Yaşları genç olsa da çok önemli maçlar oynadılar. Üstelik Orkun, Kerem, Hakan Çalhanoğlu, Yunus gibi oyuncular takımlarında çok formdalar. Real Madrid'de fazla süre alamayan Arda'nın da kendini göstermesi ve Ancelotti'ye, "İşte ben buyum" diyebilmesi için bu maçlar önemli bir fırsat.
Rakip kâğıt üzerinde kolay gözükse de kapanan takımlara karşı forvetsiz oyunun sıkıntısını çektiğimizi daha önce de görmüştük. Montella'nın bu konuda İzlanda maçında sahip olduğu iyi bir deneyim olmasına rağmen, dün yine ilk yarı eski anlayışını terk etmedi.

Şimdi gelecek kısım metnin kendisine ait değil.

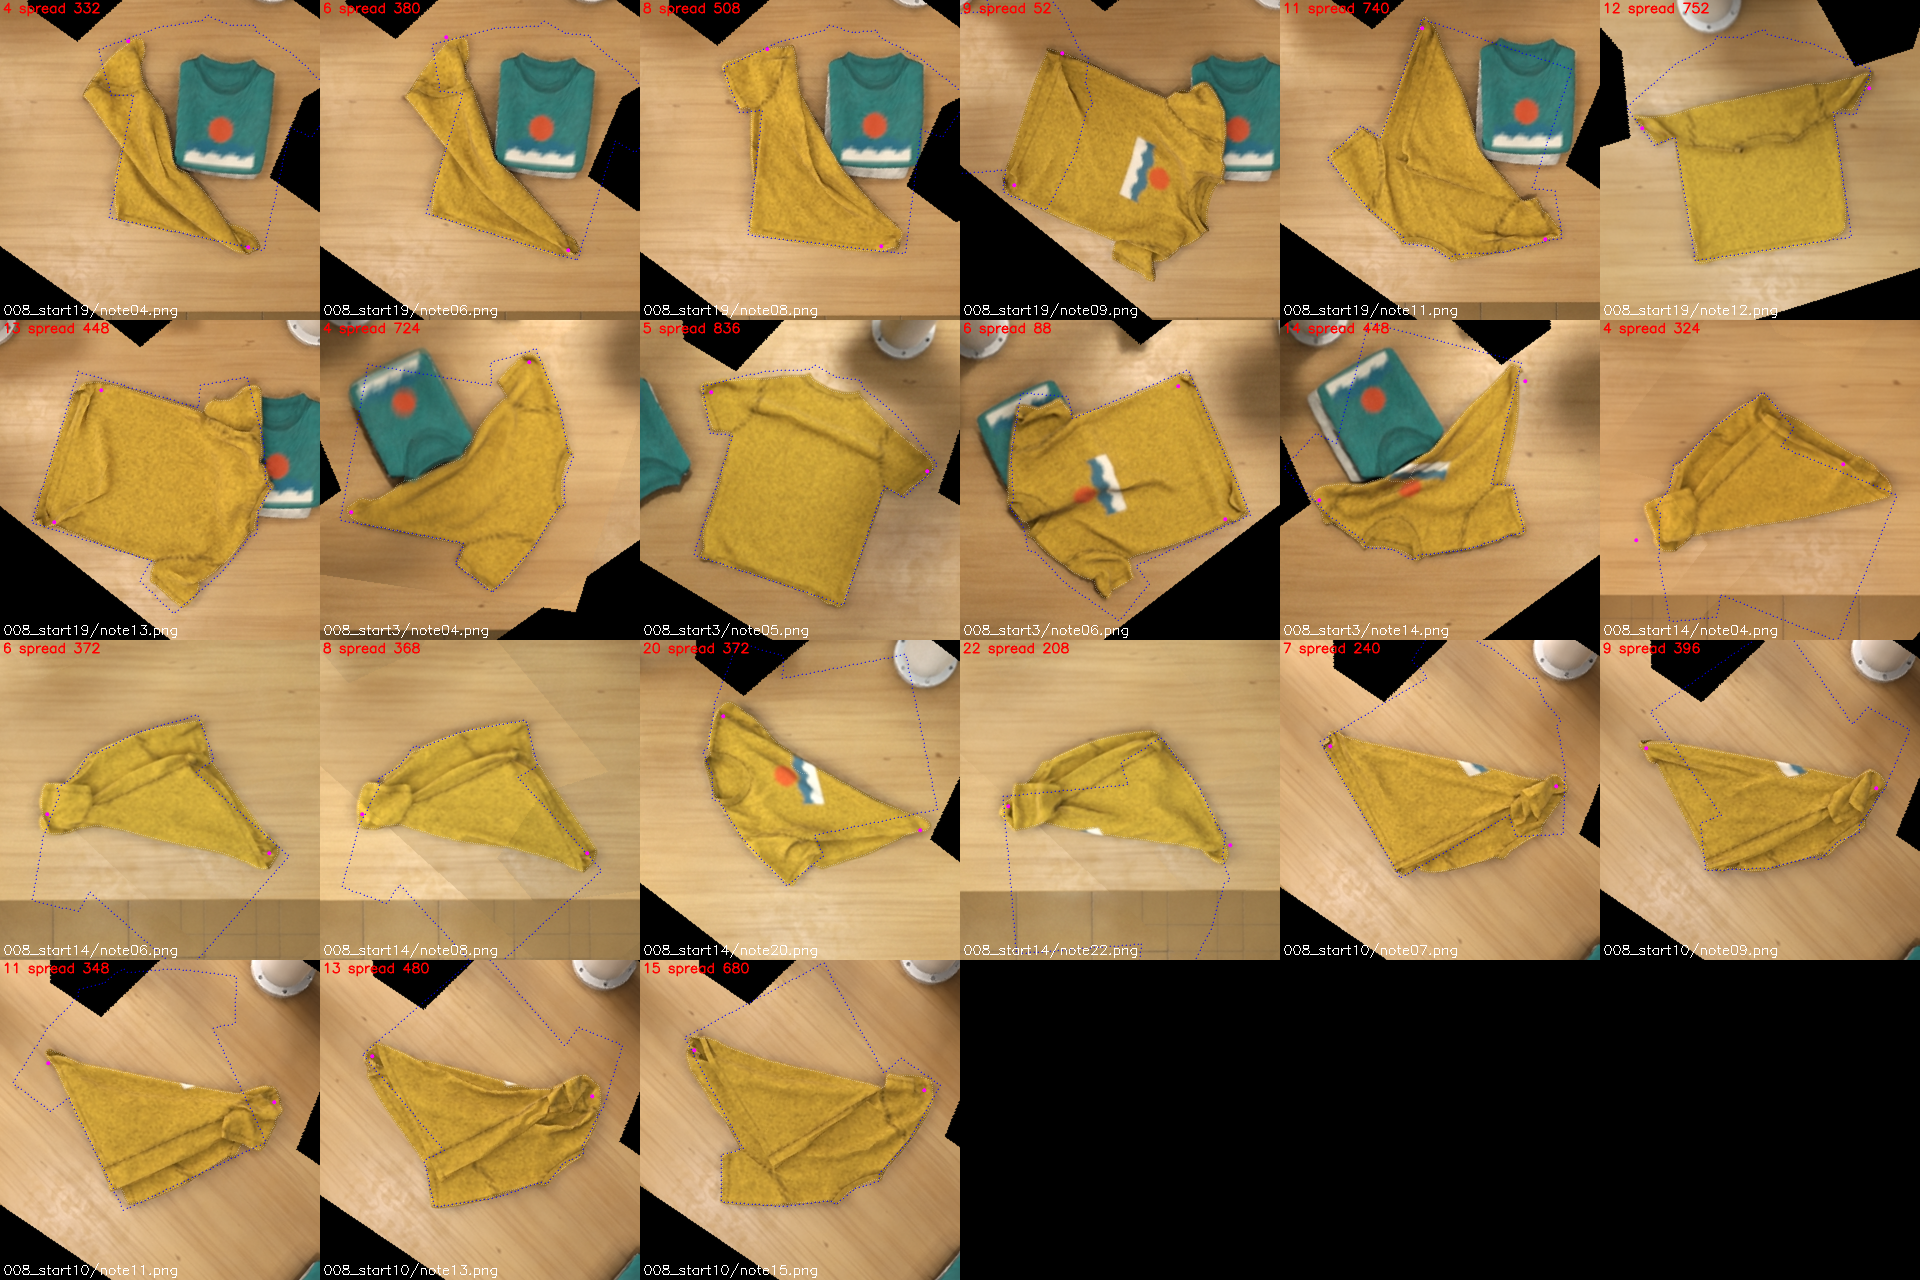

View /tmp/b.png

İlk yarı Karadağ kalesini yoğun baskı altında tutsak da "Bu da kaçmaz" diyebileceğimiz net pozisyonumuz yoktu. İsabetli 5 şutun tamamı, kaleci çalıştırma provası gibiydi. Oysa Karadağ'ın kaleyi tutmayan 3 şutuna rağmen daha iyi fırsatları ve beceriksizlikleri vardı. Soyunma odasına giderken en az Montella kadar biz de düşünceliydik. Sahadaki oyun forvet istiyordu ve bu konuda çözüm üretmesi gereken İtalyan hoca idi. Neler yapacağını merak ederek ikinci yarıyı beklemeye koyulduk.
İkinci yarı Montella, ilk 11'de düşünmesi gereken kadroya döndü. Zira kapanan takıma karşı Barış ve Kerem gibi hızlı oyuncularımız etkisiz kalmıştı. İrfan Can ve Kenan'ın daha çok iş yapacağını düşünüyordum ki, oyuna giren bu ikiliden Kenan'ın girmeyen şutunu İrfan Can tamamladı.